Beirut, LiputanIslam.com –  Kelompok pejuang Hizbullah menyerahkan bangkai dua drone Israel yang jatuh Ahad lalu di pinggiran selatan Beirut, ibu kota Libanon, kepada intelijen militer negara ini.

Portal berita Al-Ahed, Jumat (30/8/2019), mengutip pernyataan sumber keamanan Hizbullah bahwa koordinasi antara kelompok pejuang ini dan Angkatan Bersenjata Libanon dilakukan sejak terjadinya insiden tersebut.

“Gambarannya sudah jelas bagi kubu resistensi (Hizbullah), dan apa yang banyak beredar di media tidaklah akurat,” ungkap sumber itu terkait dengan peluncuran dua drone itu dari arah laut.

Baca: Drone Israel Masuk Lagi, Ditembak Tentara Libanon

Sebelumnya, Hizbullah mengumumkan bahwa dua drone Rezim Zionis itu membawa bahan peledak, dan satu di antaranya jatuh akibat kerusakan teknis, sedangkan yang lain meledak di dekat kantor media Hizbullah hingga menimbulkan kerugian materi di sana.

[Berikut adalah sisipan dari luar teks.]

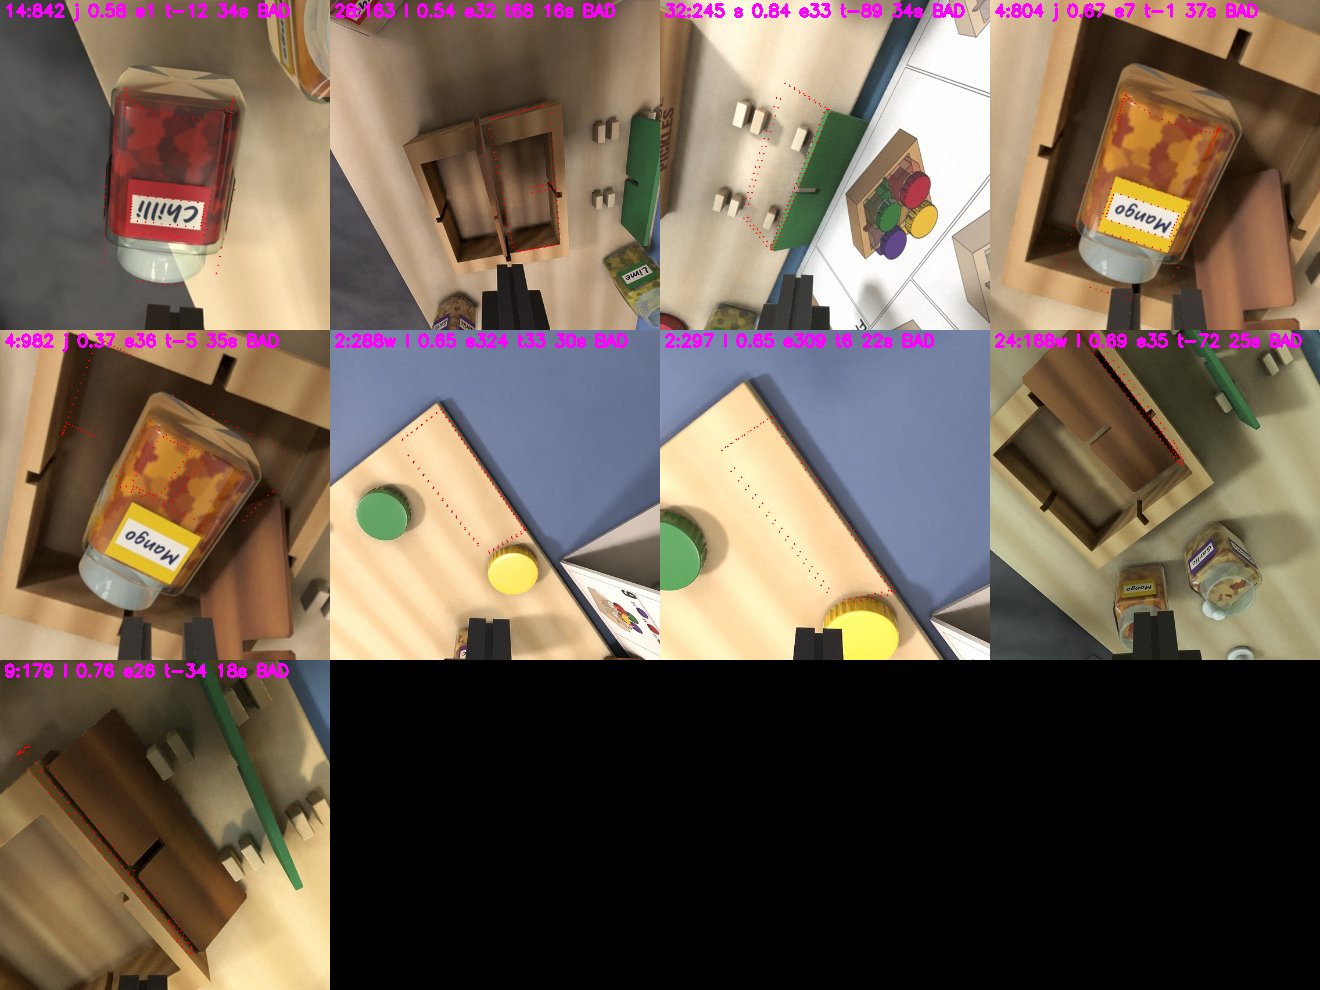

Kantor berita Libanon, NNA, melaporkan bahwa tiga orang menderita luka ringan terkena serpihan drone yang meledak.

Baca: Hizbullah: Israel akan Mendapat Serangan Mengejutkan

Berbagai spekulasi berkembang terkait dengan sasaran drone itu. Rezim Zionis sendiri membisu terkait peristiwa itu, namun medianya menyebutkan serangan itu dilancarkan terhadap apa yang diklaim Israel sebagai proyek rudal berpresisi tinggi Hizbullah di bawah pengawasan Iran.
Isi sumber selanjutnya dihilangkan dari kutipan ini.